MARY LOU CONNELLY: As a nurse, I know that I would not want the responsibility that we expect some family members to take about providing care to their loved ones, and that's scary, too. If I think that I couldn't handle it as a health care professional, then what business do I have expecting other people who have no knowledge of health care to, in fact, do what I wouldn't want to do?

NARRATOR: The Deutches are not an isolated case. Around the country, state legislatures have begun passing laws requiring HMOs to pay for longer stays in the hospital.

ART DEUTSCH: Can you imagine how this God damn government has to pass a law so a woman that has a mastectomy can stay in the hospital one more day? Ridiculous. When a woman has a cesarean, she can't stay in for two days? Only one day? Come on! My wife had a hip operation. They forced her out of the hospital in three days, and to this day she can't walk properly. They have everything like this, and the average person can't do a damn thing.

NARRATOR: With patients going home faster, hospitals are increasingly filled with only the very sick, a situation which puts more and more pressure on hospital staff.

CATHY JENKINS, Nurse, UCSD Medical Center: I'd have to say the morale is poor right now, really poor. We just don't have enough help. We're asked to do the impossible a lot of times, and there are no reserves to draw on. People are just stretched to the limit. But if I left here and went anywhere else, I'm not sure the grass would be greener. I see the same thing happening everywhere. As managed care sweeps the country, this is what you're going to see now. If it hasn't hit the east coast yet, it's coming.

NARRATOR: It has already come. Here on the quiet north shore of Massachusetts, most of the HMOs are still not-for-profit, but they have to compete with for-profit HMOs like Foundation Health. And as a result, hospitals here are under just as much pressure to cut costs.

ROBERT R. FANNING, Jr., President, Beverly Hospital: [on the phone] Is that the final offer from Tufts that was put forth?

NARRATOR: Bob Fanning is the CEO of Beverly hospital.

ROBERT R. FANNING: [on the phone] There's no way of moving that forward?

[to interviewer] When we negotiate with many of the managed care plans, we have what I would term little to no leverage. They simply can say, "Look, if you don't like the terms of our contract, we can take our contract and simply give it to one of your competing neighbors."

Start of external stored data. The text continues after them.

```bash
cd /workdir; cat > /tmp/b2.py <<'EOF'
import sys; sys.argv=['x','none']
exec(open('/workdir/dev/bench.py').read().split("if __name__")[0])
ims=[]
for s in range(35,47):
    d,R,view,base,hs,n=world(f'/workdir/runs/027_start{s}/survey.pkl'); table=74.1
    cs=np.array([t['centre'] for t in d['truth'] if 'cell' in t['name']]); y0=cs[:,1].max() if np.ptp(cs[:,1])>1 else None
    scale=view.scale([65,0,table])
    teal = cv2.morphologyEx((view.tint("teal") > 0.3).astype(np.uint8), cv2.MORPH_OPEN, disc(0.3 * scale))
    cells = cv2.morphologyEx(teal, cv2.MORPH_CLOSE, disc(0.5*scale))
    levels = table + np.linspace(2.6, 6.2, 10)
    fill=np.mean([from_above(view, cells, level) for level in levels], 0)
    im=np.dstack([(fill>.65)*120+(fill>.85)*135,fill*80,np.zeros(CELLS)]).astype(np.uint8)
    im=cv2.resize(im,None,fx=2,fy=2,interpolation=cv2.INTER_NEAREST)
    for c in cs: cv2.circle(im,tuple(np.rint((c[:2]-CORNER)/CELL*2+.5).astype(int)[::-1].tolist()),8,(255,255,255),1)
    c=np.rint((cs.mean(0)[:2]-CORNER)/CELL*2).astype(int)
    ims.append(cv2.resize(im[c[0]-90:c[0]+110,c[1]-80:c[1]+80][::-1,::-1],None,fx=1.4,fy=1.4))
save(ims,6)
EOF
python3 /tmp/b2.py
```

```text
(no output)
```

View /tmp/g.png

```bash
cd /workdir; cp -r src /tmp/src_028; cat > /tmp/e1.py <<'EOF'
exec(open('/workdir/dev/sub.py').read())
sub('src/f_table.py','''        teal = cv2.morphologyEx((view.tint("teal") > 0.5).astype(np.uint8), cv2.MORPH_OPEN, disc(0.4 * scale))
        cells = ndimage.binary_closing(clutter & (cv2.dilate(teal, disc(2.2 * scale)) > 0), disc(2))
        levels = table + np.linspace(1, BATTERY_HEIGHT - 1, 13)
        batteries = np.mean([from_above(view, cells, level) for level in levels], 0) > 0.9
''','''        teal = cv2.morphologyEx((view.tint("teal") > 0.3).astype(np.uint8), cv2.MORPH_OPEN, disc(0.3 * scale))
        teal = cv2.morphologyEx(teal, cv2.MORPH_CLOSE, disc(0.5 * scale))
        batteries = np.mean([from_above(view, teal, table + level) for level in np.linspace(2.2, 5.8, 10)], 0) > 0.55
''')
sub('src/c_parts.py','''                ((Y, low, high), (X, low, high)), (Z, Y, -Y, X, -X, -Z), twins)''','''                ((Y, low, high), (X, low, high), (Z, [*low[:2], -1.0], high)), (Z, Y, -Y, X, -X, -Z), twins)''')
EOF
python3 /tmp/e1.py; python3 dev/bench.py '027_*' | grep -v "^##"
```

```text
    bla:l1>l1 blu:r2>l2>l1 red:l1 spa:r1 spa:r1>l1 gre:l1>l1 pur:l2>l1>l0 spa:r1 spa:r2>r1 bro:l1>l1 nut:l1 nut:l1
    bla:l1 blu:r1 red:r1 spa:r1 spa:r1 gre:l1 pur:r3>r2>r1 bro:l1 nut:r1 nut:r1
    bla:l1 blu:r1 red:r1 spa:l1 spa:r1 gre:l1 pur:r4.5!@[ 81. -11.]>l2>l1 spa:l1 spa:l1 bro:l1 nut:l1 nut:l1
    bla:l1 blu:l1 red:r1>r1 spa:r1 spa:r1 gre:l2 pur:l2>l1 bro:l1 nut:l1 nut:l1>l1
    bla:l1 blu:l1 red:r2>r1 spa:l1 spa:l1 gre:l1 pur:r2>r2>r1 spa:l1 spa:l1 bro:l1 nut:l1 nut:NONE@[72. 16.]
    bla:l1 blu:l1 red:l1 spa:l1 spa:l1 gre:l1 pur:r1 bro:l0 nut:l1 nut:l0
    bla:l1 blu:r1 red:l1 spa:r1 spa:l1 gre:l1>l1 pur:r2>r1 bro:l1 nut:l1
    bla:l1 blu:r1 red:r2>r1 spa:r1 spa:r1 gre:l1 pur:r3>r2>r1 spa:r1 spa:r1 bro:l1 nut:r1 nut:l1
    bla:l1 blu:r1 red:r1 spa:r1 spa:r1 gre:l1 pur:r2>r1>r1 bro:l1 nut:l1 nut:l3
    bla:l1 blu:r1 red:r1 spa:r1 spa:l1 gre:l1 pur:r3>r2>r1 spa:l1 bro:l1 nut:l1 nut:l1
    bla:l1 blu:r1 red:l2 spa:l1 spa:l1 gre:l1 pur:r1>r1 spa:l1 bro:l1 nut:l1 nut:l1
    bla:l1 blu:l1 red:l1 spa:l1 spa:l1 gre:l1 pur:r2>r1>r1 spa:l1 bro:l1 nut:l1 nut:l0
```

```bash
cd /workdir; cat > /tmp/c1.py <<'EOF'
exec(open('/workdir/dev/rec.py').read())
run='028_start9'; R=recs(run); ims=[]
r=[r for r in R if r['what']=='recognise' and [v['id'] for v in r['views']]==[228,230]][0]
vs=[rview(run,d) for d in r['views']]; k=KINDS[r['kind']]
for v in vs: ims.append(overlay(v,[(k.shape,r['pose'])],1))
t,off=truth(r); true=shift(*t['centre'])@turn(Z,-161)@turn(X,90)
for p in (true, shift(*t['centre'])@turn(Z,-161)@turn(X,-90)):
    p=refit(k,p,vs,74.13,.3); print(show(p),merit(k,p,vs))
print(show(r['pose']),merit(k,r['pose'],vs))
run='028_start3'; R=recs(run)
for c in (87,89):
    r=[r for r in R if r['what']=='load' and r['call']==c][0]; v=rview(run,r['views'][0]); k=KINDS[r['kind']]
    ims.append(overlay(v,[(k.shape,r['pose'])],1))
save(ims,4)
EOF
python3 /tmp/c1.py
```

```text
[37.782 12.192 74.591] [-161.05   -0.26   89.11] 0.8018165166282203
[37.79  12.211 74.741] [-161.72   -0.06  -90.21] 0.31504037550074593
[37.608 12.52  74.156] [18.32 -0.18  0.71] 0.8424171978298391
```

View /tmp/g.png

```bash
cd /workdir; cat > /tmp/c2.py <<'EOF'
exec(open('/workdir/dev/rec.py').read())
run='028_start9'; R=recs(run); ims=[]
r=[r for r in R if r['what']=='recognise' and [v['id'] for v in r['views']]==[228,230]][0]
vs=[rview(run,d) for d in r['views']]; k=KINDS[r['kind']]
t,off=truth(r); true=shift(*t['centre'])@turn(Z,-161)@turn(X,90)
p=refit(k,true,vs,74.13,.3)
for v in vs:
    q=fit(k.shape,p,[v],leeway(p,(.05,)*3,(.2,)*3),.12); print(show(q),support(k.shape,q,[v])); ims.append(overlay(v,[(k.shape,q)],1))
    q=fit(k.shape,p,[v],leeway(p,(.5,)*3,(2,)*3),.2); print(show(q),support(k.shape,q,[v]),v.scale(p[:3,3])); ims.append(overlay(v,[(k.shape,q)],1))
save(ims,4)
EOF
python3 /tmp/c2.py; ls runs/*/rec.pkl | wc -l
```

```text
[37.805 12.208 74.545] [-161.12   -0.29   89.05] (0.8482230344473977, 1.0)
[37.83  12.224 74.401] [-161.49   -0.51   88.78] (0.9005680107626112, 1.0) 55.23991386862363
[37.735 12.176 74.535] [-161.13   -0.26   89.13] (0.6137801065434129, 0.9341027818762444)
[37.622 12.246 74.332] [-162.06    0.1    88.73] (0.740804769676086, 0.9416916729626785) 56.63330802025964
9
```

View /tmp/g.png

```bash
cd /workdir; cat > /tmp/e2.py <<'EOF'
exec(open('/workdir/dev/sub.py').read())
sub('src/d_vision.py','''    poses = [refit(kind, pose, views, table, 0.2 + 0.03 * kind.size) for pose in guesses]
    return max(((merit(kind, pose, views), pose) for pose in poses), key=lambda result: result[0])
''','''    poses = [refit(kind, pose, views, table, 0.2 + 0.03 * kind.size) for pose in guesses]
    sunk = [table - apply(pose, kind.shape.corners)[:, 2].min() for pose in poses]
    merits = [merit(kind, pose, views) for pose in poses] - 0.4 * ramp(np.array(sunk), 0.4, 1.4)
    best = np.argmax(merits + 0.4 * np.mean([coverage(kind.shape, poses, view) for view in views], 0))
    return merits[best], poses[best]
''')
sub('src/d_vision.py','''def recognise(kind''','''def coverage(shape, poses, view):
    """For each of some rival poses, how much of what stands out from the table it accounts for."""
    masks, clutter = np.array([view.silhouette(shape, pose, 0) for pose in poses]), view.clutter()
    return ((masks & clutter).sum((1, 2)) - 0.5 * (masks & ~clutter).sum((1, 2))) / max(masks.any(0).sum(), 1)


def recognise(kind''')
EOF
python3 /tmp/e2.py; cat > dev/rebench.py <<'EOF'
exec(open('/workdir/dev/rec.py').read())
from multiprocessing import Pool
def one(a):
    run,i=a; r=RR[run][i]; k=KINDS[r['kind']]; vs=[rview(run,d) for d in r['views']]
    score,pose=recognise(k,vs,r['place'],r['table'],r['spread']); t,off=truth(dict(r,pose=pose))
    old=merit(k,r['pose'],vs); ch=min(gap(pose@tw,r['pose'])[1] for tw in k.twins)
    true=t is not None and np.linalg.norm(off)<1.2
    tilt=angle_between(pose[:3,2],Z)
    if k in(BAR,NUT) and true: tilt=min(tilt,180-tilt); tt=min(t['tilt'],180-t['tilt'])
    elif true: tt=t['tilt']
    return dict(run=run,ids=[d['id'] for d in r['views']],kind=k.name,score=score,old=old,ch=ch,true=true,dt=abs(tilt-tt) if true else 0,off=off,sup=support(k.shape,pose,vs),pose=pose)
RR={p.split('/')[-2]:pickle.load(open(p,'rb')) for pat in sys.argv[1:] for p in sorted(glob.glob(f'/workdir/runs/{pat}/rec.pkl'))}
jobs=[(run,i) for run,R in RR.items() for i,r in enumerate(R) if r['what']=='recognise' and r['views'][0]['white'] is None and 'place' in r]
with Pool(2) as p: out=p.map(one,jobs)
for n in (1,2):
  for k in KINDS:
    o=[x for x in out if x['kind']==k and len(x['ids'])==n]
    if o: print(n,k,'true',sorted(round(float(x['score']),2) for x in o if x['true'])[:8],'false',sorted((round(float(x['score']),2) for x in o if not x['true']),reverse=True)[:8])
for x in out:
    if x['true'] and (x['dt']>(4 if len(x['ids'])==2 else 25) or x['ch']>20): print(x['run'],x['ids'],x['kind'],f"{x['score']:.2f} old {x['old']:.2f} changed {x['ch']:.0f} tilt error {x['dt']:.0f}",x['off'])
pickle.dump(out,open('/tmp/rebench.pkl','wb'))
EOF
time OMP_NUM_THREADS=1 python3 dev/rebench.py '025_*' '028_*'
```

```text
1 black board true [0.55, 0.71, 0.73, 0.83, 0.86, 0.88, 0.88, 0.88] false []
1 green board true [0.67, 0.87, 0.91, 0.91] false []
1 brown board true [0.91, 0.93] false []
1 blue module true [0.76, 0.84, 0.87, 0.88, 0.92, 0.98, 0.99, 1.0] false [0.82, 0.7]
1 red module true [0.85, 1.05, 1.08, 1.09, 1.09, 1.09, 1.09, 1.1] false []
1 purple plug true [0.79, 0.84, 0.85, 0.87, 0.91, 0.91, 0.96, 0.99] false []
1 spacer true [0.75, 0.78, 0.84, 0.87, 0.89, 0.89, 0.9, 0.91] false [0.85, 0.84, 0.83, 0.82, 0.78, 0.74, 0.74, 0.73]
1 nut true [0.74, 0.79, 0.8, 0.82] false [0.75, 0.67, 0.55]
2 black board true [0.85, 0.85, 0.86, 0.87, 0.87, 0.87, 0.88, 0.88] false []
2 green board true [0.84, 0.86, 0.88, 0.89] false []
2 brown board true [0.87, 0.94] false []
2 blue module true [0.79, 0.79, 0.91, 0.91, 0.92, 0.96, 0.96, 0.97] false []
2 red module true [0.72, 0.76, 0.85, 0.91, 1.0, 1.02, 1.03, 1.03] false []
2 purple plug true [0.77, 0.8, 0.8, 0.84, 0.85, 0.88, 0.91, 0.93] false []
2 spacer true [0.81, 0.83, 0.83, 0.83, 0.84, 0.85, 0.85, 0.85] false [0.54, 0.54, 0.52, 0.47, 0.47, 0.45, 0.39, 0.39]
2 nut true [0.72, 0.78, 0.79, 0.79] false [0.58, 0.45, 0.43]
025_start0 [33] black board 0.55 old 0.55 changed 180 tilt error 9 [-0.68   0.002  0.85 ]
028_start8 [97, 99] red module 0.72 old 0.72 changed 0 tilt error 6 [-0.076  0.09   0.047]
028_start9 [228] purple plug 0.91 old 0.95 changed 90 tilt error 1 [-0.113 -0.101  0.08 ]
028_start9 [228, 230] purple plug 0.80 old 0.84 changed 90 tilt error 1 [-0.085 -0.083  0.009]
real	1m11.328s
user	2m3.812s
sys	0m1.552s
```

NARRATOR: But all of Beverly's neighbors are having trouble managing on the reduced income HMOs provide them. Once there was a hospital for almost every town in this area, but today half of them are gone. This office building used to be a hospital. So did this rehab center and this supermarket. Faced with these pressures, Fanning and his vice president, Bob Shafner, have had to take a tough stand to keep their hospital alive.

ROBERT SHAFNER, Executive V.P., Beverly Hospital: We're being asked to do more work, and we're being paid less. You can try to find other sources of revenue, but that's very difficult to do. So our trick is to maintain quality of care on the one side, and try to do it within the resources that we have that we're being paid, the revenues.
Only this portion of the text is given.